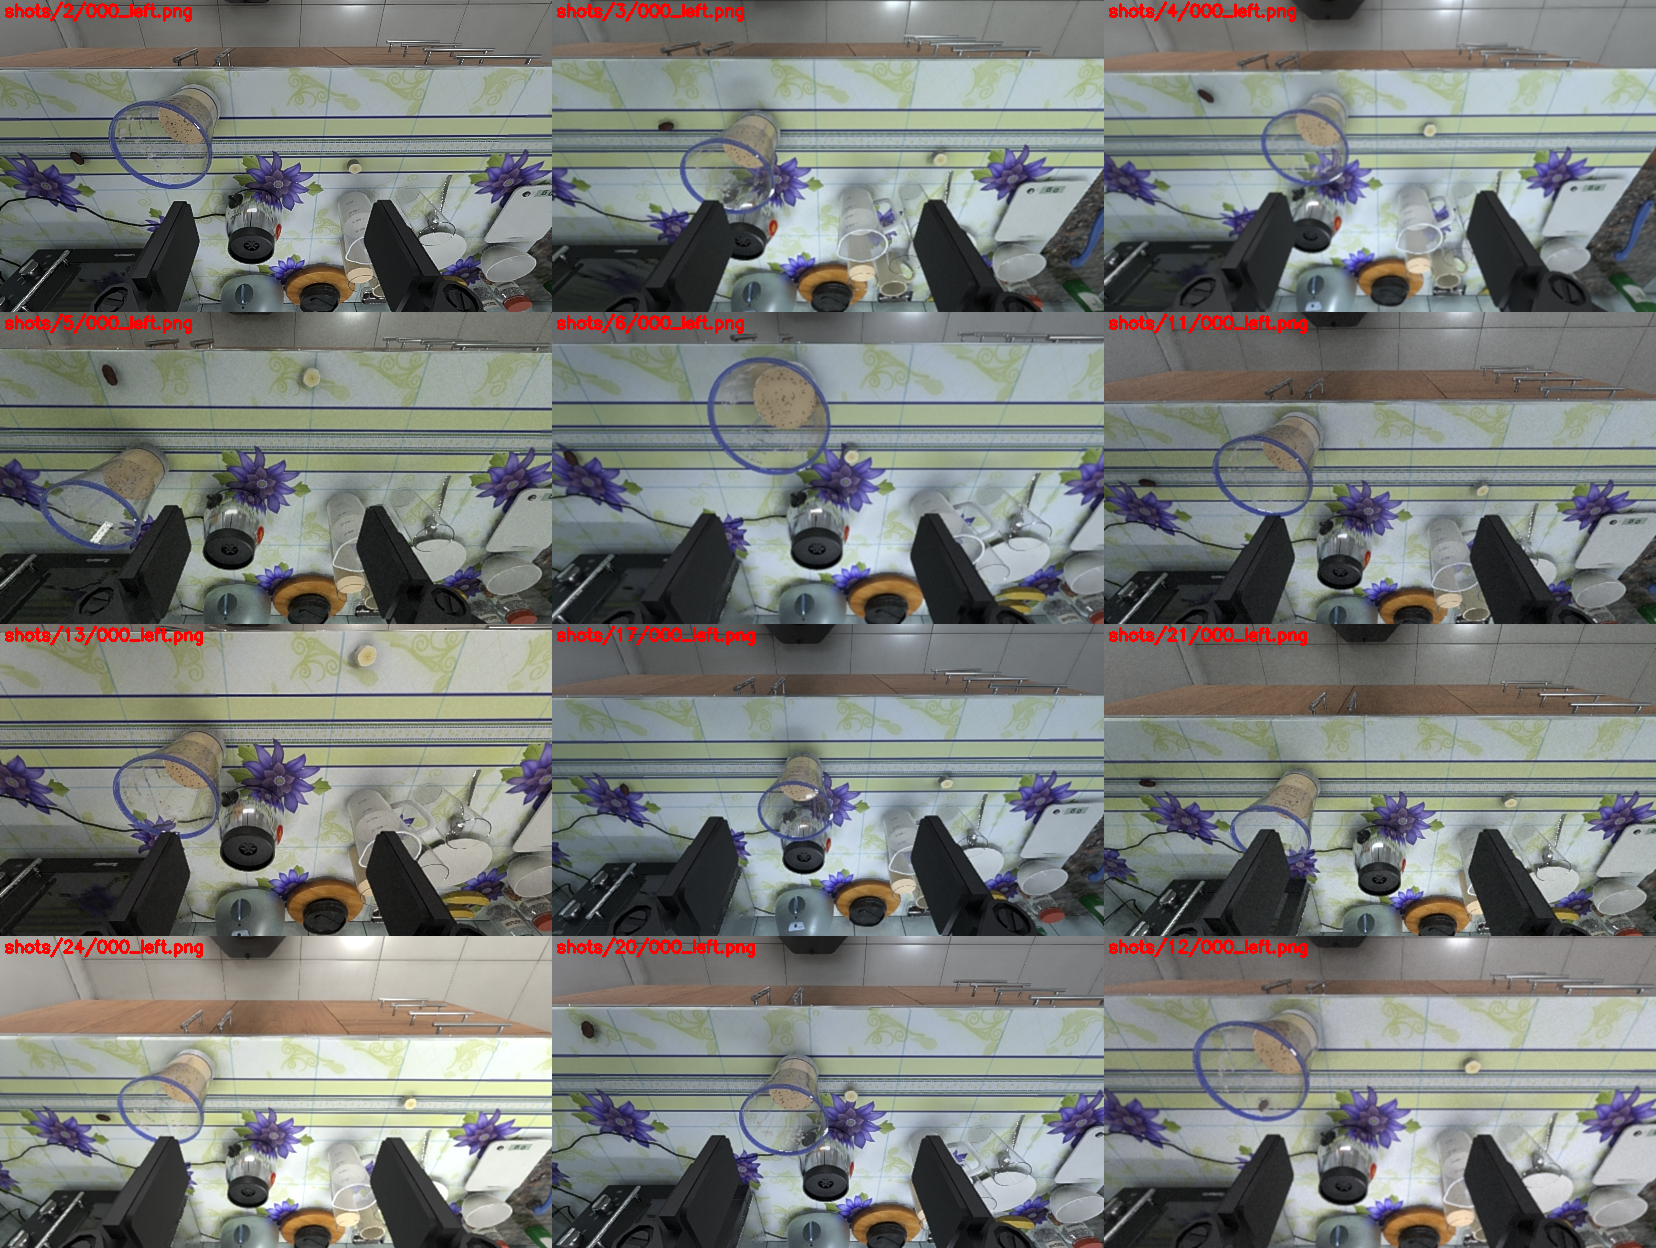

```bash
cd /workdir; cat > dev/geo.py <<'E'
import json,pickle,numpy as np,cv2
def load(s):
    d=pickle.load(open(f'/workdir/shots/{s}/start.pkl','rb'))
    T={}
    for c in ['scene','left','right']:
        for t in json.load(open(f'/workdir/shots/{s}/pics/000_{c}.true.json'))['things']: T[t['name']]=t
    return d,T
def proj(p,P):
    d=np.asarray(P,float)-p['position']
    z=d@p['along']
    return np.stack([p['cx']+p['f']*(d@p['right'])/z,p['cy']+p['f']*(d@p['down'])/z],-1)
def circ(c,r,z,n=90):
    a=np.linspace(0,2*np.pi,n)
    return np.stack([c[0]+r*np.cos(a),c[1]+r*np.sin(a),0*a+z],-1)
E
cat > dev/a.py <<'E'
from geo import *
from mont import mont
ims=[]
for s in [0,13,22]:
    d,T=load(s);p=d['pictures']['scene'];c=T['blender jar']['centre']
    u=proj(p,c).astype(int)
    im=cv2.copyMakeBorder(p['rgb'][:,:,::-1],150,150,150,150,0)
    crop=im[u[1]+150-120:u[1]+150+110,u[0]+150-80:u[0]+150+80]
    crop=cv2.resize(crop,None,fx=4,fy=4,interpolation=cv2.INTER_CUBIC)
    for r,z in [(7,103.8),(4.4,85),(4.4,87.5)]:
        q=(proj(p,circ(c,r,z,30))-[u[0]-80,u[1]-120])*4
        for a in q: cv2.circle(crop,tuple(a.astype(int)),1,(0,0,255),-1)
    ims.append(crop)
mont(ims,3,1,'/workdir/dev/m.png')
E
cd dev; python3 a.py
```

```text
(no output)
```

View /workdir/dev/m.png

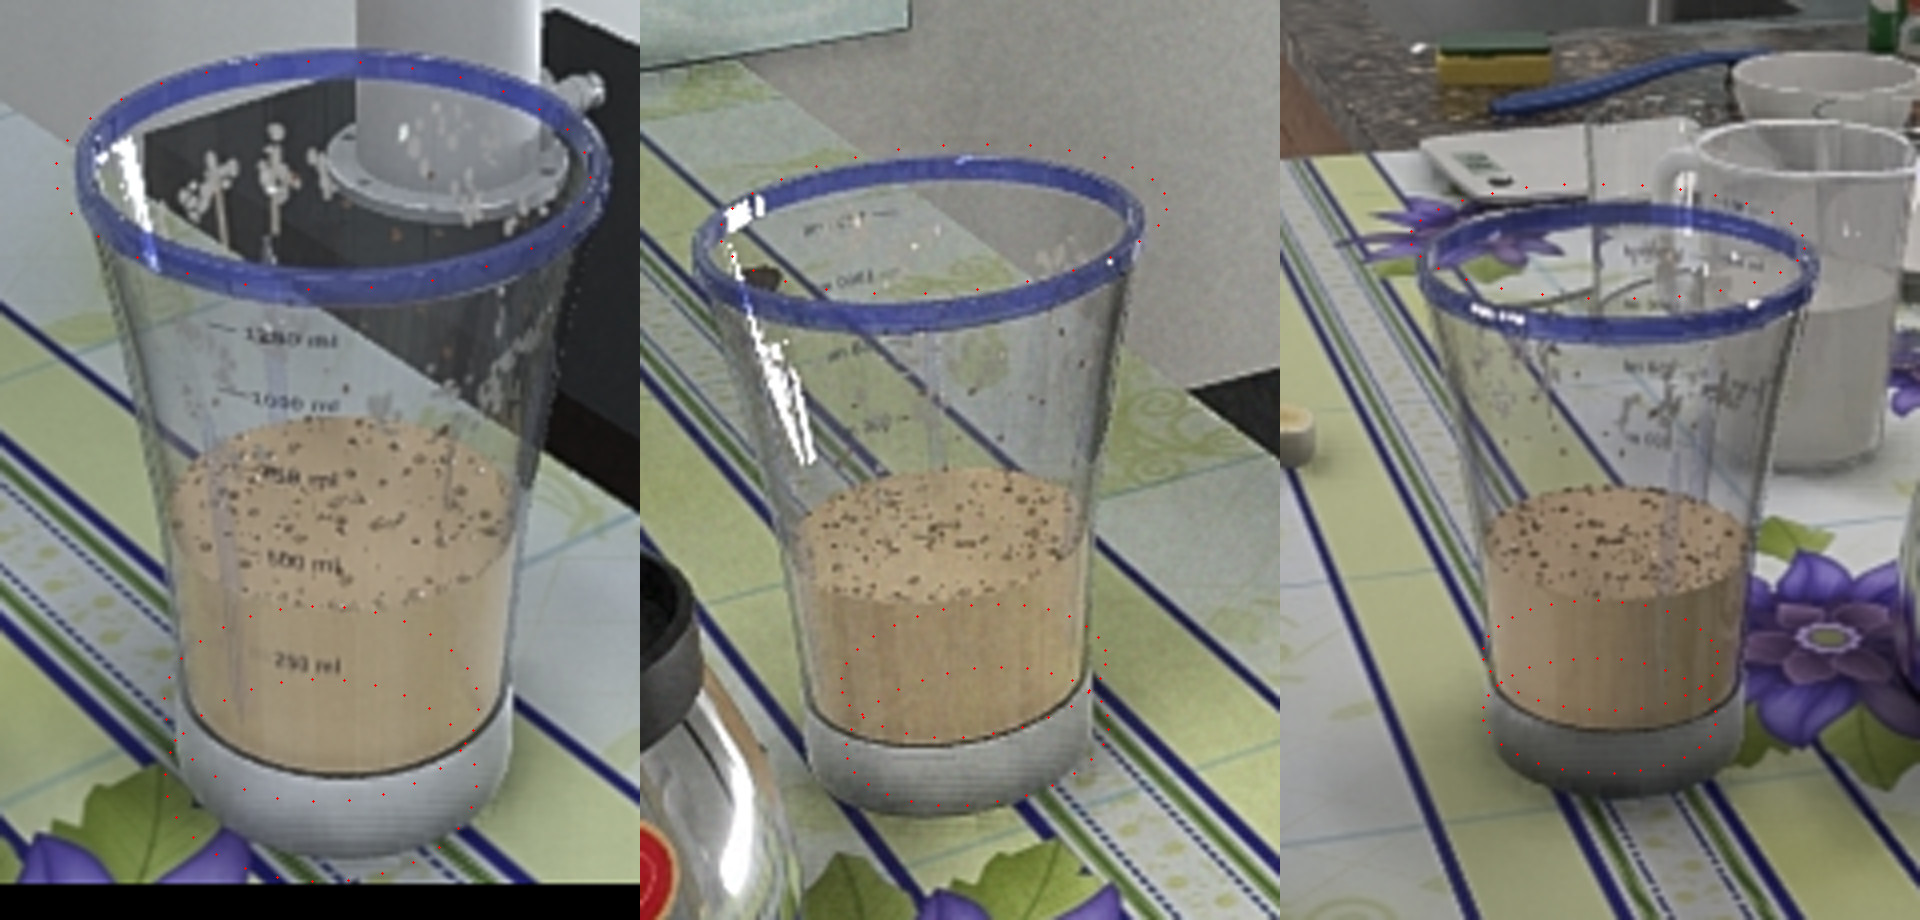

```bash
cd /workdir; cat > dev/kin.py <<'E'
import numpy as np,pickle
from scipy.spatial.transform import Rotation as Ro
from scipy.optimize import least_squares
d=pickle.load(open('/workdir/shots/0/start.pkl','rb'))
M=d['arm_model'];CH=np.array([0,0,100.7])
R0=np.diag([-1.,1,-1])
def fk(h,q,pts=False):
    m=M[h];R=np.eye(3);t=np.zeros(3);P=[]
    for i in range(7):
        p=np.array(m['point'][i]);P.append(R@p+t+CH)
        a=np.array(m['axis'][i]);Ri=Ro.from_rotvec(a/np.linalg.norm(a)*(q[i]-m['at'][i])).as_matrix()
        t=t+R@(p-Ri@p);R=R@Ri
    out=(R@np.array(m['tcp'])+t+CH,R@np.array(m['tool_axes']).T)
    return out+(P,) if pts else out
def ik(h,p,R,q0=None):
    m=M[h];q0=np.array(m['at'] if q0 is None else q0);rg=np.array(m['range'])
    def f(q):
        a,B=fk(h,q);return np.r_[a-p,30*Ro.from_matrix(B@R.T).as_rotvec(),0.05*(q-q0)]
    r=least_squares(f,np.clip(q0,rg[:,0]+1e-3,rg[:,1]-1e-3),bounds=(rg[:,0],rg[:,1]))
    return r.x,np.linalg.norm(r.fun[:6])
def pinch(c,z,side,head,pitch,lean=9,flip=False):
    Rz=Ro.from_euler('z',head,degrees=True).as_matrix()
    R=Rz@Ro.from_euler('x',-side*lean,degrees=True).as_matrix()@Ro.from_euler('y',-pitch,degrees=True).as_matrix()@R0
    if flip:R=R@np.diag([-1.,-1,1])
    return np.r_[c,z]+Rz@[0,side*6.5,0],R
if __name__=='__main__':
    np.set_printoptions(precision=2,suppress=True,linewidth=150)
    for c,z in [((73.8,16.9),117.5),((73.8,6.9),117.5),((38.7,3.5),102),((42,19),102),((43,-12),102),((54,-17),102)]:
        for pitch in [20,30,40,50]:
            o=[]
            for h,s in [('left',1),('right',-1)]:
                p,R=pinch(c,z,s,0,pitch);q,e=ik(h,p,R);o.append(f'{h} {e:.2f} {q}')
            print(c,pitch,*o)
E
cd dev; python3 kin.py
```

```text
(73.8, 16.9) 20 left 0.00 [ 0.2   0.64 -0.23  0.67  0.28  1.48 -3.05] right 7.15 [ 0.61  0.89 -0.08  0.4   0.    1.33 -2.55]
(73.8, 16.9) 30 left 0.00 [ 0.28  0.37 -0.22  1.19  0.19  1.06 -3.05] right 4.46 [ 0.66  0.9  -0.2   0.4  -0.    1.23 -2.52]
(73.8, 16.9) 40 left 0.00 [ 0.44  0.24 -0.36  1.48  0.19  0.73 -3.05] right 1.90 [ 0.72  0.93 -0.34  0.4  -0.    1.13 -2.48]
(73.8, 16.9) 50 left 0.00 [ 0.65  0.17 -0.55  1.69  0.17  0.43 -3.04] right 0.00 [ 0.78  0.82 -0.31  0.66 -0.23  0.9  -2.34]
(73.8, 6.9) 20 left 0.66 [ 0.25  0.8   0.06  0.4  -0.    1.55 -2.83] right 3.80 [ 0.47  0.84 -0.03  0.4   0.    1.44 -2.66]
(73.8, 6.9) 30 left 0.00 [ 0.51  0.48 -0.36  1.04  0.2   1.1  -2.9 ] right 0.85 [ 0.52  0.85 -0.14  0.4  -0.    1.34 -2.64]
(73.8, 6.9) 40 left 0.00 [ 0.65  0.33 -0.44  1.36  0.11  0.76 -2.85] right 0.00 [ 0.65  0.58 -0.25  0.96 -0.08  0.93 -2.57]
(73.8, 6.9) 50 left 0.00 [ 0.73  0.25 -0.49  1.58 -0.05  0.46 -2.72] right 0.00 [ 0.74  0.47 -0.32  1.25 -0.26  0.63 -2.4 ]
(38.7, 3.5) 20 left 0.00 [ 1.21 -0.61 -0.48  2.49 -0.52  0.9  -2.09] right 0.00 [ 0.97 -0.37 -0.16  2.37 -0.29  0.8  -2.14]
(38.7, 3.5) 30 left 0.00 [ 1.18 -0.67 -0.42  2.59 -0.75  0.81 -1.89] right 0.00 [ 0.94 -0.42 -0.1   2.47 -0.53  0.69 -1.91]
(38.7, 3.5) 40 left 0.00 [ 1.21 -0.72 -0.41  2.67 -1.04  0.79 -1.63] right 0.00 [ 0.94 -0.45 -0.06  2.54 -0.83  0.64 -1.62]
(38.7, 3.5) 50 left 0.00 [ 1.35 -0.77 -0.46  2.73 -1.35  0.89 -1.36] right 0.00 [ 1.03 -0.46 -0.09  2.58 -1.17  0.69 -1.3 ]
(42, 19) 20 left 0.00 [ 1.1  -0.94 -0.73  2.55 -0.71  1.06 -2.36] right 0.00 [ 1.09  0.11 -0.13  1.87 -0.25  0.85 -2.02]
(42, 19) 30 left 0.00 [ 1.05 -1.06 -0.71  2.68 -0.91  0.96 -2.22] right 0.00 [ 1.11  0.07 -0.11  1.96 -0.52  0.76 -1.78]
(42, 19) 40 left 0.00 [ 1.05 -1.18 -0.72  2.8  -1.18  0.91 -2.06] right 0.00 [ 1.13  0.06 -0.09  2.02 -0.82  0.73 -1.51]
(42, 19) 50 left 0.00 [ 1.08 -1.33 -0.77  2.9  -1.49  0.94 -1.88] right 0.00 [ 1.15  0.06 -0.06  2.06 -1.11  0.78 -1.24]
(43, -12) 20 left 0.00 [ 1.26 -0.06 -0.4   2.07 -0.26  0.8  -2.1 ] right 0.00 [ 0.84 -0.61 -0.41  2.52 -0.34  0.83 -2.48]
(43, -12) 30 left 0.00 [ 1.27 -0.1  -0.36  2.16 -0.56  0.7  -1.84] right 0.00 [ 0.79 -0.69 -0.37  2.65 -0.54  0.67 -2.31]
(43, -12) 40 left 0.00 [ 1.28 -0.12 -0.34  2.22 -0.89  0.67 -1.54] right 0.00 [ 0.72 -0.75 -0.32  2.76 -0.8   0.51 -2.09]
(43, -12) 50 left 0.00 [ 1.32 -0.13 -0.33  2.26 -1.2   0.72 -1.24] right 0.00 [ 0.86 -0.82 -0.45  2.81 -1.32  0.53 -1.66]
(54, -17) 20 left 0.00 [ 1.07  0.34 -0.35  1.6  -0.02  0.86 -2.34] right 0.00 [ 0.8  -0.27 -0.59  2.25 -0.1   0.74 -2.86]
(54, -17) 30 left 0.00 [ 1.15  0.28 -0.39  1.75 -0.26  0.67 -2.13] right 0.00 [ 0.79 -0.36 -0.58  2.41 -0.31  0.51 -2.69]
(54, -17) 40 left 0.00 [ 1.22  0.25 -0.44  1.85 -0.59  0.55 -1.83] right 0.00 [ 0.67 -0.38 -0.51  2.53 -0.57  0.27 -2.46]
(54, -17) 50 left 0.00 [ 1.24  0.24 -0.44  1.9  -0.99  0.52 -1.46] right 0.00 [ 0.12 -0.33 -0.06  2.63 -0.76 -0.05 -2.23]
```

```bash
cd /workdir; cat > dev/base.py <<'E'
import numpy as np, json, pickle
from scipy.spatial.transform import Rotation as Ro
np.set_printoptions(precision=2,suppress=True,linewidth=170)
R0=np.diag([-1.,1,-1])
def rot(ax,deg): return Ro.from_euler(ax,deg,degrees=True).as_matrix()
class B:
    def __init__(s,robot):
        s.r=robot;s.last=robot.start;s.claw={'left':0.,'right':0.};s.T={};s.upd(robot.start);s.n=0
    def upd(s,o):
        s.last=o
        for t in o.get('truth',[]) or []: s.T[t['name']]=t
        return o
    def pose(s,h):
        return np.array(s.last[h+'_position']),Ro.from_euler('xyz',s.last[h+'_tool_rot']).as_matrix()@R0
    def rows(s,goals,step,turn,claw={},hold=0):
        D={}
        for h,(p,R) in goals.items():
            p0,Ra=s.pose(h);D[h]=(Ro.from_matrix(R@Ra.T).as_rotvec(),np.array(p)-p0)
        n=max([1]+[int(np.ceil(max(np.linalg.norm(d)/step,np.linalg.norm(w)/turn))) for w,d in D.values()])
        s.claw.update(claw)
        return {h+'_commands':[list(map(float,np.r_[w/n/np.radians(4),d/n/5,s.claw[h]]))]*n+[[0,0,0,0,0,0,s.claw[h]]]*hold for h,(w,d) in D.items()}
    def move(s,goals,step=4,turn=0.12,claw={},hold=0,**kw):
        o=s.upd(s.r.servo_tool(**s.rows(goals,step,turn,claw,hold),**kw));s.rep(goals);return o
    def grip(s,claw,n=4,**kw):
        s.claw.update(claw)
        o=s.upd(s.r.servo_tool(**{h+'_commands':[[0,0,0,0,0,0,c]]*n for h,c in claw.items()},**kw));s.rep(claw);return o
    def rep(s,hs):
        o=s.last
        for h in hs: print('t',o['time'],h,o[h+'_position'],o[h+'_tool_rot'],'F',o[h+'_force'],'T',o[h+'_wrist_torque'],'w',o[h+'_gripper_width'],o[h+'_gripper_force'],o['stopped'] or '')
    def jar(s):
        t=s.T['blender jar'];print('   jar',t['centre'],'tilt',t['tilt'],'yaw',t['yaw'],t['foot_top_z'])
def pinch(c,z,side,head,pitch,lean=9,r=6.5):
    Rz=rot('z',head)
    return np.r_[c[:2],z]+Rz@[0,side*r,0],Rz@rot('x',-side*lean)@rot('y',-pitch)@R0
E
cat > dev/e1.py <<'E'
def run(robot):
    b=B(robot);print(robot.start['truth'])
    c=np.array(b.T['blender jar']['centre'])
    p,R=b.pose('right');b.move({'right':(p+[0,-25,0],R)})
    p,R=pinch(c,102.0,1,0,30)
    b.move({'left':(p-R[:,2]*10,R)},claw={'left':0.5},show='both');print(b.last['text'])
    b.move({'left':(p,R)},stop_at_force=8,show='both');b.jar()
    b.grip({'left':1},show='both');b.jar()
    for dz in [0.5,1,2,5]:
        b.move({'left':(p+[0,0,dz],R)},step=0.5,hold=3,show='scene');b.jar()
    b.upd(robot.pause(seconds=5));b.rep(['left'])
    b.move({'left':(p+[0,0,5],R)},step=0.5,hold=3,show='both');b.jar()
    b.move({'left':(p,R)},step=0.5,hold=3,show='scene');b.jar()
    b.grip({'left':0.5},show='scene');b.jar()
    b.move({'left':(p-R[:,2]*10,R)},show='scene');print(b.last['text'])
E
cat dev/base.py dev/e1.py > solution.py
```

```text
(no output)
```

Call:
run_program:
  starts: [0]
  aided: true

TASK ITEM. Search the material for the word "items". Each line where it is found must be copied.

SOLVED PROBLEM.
        for h,(p,R) in goals.items():
        return {h+'_commands':[list(map(float,np.r_[w/n/np.radians(4),d/n/5,s.claw[h]]))]*n+[[0,0,0,0,0,0,s.claw[h]]]*hold for h,(w,d) in D.items()}
        o=s.upd(s.r.servo_tool(**{h+'_commands':[[0,0,0,0,0,0,c]]*n for h,c in claw.items()},**kw));s.rep(claw);return o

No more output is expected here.